Despite the government’s best efforts to conflate the two classes of document, we are not talking about a cabinet notebook, nor are we talking about a cabinet submission. This is a document of some 450 pages. The Greens respect the principle of cabinet confidentiality and, all else being equal, we have no intention of demanding documents which clearly fall within the scope of the accepted conventions of executive privilege. But it is still not clear whether this document deserves that protection.

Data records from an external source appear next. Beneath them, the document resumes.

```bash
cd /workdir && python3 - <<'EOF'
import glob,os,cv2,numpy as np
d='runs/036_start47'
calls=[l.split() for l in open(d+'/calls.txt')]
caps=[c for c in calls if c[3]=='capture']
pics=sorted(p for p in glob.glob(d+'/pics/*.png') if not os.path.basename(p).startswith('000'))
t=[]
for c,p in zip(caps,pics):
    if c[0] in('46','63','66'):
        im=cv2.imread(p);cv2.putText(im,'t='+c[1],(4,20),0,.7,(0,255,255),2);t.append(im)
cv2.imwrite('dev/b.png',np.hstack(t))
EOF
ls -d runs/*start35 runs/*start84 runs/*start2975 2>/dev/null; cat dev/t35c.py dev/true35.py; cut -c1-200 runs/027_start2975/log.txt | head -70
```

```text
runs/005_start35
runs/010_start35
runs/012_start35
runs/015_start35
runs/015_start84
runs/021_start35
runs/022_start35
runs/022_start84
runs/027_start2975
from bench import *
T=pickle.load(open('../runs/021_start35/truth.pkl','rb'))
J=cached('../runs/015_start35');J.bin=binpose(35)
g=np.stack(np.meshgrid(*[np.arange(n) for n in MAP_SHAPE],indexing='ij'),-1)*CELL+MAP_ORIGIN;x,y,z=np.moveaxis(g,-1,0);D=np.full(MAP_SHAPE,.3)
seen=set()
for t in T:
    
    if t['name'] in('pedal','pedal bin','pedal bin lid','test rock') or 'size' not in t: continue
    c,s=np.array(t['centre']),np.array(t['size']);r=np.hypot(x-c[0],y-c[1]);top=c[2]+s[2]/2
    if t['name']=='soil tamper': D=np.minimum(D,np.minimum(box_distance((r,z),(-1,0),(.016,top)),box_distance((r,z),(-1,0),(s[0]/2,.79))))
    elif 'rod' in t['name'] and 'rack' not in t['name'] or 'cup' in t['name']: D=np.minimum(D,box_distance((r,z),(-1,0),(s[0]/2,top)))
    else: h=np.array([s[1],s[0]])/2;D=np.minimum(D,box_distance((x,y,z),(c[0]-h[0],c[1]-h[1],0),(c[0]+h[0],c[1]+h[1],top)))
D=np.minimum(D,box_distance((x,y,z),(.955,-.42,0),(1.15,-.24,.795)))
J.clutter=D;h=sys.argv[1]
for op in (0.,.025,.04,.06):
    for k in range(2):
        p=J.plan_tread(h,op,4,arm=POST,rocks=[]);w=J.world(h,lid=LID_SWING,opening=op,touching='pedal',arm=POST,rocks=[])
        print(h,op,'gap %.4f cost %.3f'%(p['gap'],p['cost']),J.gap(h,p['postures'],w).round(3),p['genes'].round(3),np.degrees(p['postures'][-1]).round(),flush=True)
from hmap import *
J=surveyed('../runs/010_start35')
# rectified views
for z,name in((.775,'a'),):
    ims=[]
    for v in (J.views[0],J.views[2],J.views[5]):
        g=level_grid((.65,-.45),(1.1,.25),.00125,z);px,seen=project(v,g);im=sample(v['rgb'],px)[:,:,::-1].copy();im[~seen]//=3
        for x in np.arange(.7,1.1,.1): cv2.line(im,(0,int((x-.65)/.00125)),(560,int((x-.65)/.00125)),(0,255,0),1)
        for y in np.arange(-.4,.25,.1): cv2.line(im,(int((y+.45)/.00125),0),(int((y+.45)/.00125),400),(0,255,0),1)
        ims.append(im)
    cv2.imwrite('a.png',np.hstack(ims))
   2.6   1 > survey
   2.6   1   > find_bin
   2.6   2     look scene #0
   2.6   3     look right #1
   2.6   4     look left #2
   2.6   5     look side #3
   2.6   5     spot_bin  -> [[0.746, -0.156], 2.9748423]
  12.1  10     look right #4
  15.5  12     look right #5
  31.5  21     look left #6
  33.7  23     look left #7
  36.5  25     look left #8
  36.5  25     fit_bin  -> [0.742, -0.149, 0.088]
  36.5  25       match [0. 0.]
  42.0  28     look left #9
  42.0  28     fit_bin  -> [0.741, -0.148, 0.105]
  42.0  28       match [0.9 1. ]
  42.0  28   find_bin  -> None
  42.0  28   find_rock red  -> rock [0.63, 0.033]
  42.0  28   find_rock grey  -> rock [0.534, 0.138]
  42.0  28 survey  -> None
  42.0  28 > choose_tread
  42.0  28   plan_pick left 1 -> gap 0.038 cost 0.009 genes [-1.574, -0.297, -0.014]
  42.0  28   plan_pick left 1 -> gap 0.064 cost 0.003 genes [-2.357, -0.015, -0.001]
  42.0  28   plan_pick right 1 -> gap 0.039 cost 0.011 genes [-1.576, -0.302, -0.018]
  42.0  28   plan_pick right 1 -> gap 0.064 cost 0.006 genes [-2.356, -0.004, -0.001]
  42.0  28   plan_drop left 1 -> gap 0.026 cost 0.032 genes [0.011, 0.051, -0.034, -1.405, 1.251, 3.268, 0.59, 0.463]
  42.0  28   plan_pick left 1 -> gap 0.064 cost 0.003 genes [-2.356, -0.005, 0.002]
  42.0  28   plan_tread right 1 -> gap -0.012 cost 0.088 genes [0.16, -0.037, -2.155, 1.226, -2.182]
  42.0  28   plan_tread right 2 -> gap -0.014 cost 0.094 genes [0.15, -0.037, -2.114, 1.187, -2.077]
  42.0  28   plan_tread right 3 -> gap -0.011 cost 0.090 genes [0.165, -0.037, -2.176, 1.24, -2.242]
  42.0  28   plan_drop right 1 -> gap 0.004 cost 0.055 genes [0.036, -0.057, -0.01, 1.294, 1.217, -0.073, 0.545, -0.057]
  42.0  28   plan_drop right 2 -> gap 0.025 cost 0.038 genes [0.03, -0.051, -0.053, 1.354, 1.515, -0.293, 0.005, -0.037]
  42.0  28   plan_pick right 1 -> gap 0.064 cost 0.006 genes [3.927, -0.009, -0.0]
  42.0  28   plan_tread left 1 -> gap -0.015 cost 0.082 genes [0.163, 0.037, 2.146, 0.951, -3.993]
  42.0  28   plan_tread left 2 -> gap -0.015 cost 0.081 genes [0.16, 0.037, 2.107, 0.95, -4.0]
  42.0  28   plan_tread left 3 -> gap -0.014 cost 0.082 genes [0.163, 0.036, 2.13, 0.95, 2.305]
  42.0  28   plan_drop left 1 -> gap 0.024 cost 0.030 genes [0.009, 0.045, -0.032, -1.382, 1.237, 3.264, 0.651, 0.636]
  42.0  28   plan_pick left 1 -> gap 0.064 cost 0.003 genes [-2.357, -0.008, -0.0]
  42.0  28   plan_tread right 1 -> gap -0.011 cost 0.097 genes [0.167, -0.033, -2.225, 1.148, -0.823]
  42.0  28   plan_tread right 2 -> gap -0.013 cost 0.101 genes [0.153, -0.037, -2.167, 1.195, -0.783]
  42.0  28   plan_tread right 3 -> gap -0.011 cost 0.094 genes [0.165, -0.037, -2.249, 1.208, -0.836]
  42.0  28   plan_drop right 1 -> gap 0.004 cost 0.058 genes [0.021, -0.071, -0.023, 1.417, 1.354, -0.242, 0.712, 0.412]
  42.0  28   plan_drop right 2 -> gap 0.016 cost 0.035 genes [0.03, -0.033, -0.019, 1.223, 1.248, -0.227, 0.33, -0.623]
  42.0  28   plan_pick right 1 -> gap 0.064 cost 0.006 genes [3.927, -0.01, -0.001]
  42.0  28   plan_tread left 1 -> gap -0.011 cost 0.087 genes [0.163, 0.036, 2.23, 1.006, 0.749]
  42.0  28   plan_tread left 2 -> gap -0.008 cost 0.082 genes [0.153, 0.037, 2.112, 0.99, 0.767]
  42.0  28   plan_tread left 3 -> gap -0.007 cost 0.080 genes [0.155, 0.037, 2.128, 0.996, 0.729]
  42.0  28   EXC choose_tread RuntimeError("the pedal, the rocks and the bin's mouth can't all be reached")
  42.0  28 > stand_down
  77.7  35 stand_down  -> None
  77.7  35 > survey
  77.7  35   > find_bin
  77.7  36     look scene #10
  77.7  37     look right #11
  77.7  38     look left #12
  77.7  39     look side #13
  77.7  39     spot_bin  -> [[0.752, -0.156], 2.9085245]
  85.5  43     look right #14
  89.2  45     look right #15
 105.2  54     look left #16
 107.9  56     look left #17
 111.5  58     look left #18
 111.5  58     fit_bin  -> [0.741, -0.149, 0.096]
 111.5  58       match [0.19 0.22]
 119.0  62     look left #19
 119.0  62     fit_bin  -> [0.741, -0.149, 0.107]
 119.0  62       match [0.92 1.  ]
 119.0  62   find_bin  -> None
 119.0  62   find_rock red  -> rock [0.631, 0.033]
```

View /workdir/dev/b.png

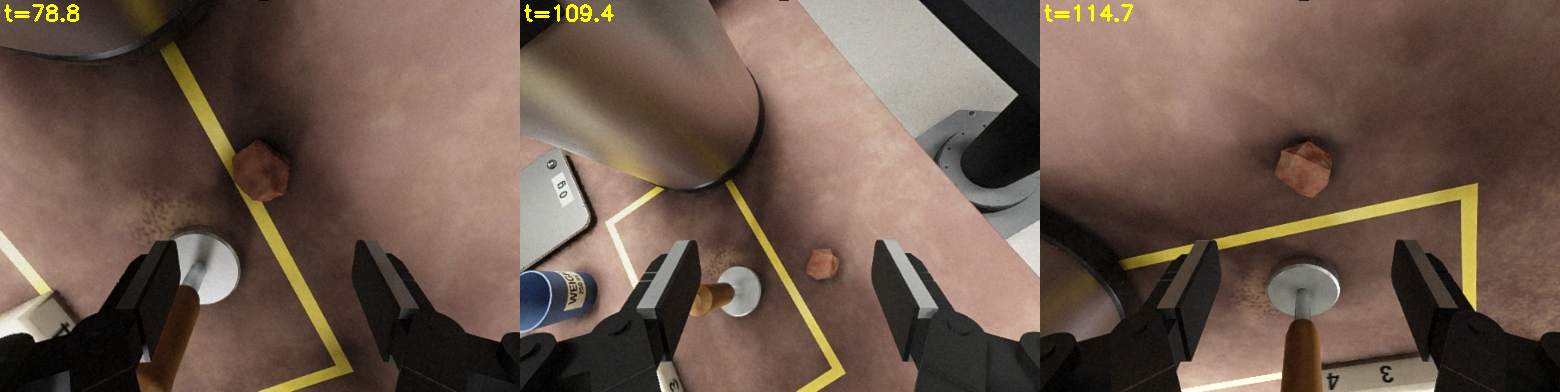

This document does not reveal which minister said what about the assumptions or assertions or recommendations contained in the report. Rather, it reveals what deliberations of cabinet were based upon. I suspect it would also contain some unflattering comments about senior public servants, some extremely shonky economic forecasting and some neo-liberal social valuations which the Labor Party’s rank and file would be appalled to discover ruled the day in the cabinet room. It is extremely difficult if not impossible for the Assembly to adequately perform its duty of scrutinising the performance of the government and the individual ministers if we cannot see what economic, ideological or factual assumptions underpin their decisions.